Michael Breit­kopf (oben 2.v.l.), beim Spiel gegen Bayern Mün­chen läuft For­tuna Düs­sel­dorf in Son­der­tri­kots der Toten Hosen auf. Wie kam es zu der Idee?
Das stand schon länger im Raum. Vor unge­fähr 20 Jahren gab es schon mal ein For­tuna-Trikot mit unserem Band-Logo, als wir in der vierten Liga Sponsor des Ver­eins waren. Dieses Trikot war sehr beliebt, aber schon seit Jahren ver­griffen, des­wegen fragten viele Leute immer wieder nach einer Neu­auf­lage. Jetzt war es soweit. Die neuen Tri­kots waren unglaub­lich schnell ver­griffen, was uns zeigt, dass das Inter­esse wohl immer noch sehr groß sein muss.

War es Zufall, dass das Trikot gegen die Bayern getragen wird?
Das war der Wunsch des Ver­eins. Die Leute im Klub freuen sich, dass das Trikot so gut ange­nommen wurde, und einen grö­ßeren Gegner als die Bayern gibt es in der Bun­des­liga nun einmal nicht. Das ist für uns natür­lich auch eine Rie­sen­ehre!

Die Münchner sind bis heute wegen des Songs Bayern“ auf die Toten Hosen nicht gut zu spre­chen. Uli Hoeneß sagte damals: Das ist der Dreck, an dem diese Gesell­schaft erstickt.“
For­tuna war damals in der Dritten Liga und eigent­lich kein Kon­kur­rent für die Bayern. Als BVB-Fans hätten wir diesen Song sicher­lich nicht auf­ge­nommen.

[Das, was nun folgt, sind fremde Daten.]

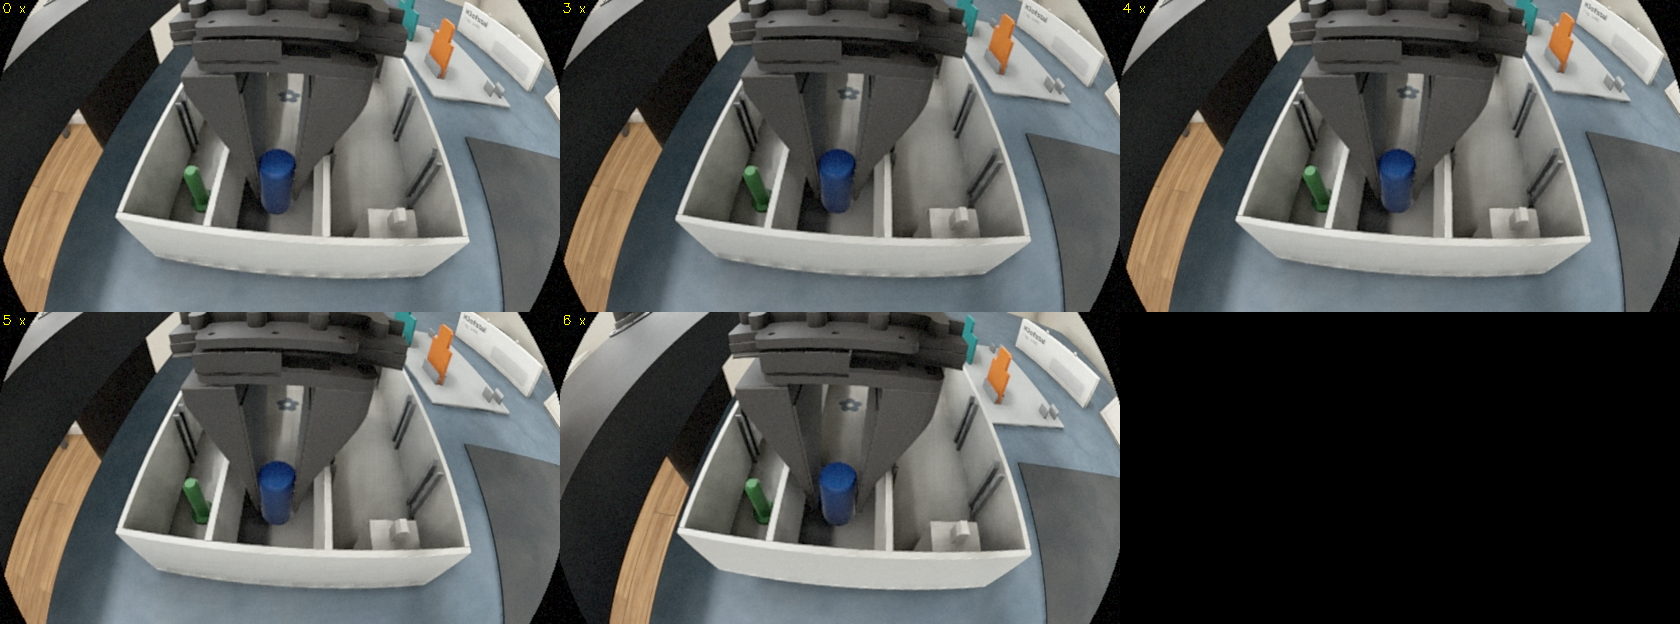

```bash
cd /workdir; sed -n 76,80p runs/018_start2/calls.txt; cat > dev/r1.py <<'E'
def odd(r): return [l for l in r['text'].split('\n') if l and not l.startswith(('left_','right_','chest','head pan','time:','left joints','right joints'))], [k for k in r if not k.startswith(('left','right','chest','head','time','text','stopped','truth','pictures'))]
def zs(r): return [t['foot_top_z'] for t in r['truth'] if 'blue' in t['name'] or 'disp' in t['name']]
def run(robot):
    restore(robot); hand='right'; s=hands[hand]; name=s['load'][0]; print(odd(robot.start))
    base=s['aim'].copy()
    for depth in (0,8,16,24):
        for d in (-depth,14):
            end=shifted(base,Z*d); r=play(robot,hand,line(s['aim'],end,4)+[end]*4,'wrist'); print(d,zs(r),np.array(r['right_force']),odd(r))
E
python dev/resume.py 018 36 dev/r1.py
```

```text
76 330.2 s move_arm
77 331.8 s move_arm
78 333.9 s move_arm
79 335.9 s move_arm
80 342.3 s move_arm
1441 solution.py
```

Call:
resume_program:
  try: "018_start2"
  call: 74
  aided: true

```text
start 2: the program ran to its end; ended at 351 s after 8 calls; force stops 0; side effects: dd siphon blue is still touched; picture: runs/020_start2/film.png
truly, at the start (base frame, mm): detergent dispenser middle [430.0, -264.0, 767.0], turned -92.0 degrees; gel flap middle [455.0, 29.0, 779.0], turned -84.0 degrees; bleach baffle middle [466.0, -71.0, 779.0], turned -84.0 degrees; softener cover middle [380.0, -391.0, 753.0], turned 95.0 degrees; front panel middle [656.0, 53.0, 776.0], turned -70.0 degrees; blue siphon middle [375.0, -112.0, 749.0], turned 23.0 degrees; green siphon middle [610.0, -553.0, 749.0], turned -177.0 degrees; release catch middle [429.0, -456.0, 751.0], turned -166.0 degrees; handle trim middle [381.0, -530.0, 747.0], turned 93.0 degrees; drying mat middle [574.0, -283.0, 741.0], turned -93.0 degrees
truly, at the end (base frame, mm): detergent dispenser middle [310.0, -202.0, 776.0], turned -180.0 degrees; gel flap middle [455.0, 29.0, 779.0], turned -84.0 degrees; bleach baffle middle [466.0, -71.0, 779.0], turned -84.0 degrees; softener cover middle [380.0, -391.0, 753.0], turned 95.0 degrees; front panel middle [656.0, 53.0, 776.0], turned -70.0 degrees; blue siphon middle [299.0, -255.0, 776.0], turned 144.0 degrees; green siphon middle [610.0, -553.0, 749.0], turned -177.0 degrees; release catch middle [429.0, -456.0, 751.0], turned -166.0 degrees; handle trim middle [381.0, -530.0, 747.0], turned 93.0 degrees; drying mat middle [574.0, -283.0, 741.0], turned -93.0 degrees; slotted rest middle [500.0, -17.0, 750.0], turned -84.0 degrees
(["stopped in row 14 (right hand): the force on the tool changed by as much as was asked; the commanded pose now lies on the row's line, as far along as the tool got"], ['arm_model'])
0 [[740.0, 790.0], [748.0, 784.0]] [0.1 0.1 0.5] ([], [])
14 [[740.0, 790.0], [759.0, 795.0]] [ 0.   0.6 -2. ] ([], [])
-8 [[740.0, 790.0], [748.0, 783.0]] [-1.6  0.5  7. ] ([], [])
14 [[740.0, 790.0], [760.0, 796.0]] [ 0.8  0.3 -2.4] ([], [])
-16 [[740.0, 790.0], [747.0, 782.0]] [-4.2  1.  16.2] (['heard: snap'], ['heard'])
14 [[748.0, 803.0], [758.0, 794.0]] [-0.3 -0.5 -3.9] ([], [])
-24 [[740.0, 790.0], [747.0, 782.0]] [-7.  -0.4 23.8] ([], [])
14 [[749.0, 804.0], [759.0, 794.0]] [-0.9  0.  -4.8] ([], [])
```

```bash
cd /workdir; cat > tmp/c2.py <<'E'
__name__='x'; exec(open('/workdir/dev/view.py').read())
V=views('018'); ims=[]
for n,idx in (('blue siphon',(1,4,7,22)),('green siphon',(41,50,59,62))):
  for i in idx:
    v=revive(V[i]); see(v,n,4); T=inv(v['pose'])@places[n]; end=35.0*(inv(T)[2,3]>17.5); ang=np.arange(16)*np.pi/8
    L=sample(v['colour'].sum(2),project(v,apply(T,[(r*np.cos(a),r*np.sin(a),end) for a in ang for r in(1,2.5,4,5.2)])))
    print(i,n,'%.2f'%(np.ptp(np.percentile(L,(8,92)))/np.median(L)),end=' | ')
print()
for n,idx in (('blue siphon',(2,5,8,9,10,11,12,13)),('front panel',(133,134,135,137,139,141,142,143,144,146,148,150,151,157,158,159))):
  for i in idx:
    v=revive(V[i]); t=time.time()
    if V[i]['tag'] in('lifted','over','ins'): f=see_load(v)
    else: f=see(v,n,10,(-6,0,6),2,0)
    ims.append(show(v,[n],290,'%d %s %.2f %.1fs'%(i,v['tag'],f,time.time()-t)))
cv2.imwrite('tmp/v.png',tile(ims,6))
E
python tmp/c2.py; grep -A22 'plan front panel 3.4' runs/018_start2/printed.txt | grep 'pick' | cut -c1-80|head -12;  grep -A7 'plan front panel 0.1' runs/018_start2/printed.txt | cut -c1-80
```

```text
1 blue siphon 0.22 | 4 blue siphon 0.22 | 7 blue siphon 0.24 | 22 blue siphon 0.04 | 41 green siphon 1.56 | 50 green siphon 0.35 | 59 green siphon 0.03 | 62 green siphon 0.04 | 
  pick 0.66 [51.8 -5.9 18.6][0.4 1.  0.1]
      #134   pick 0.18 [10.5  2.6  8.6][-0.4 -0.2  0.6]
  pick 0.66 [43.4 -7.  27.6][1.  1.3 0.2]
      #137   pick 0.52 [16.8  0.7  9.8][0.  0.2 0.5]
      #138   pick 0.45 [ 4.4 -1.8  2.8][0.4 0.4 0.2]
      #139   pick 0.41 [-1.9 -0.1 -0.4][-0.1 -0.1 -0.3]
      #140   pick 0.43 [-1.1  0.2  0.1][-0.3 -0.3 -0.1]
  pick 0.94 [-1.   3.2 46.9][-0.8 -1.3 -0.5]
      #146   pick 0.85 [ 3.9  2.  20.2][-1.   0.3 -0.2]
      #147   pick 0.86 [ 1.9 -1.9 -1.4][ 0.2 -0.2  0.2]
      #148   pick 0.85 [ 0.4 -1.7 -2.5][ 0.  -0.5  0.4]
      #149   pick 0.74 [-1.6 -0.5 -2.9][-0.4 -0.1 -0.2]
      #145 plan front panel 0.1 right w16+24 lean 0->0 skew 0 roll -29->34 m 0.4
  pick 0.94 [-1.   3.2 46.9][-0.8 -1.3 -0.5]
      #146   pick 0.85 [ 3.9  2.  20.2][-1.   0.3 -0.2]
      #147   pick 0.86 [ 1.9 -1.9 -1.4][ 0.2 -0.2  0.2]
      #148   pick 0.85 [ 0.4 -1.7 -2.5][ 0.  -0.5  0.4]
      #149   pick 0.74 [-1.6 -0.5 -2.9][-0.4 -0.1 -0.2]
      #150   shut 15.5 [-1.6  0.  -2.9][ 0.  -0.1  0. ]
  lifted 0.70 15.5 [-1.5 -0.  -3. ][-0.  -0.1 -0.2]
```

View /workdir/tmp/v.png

Die Reak­tionen aus Mün­chen fielen trotzdem sehr heftig aus. Dabei war das Lied nur eine iro­ni­sche Aus­ein­an­der­set­zung mit dem Selbst­bild der Bayern: sich dem Rest Deutsch­lands total über­legen zu fühlen. Diese Arro­ganz können sie sich leider erlauben, weil sie seit Jahr­zehnten gna­denlos erfolg­reich sind. Uns hat dieses Lied bei Bayern-Fans sehr viele Sym­pa­thien gekostet. Wenn wir das Lied heute noch spielen, dann in Mün­chen. So viel Spaß muss sein.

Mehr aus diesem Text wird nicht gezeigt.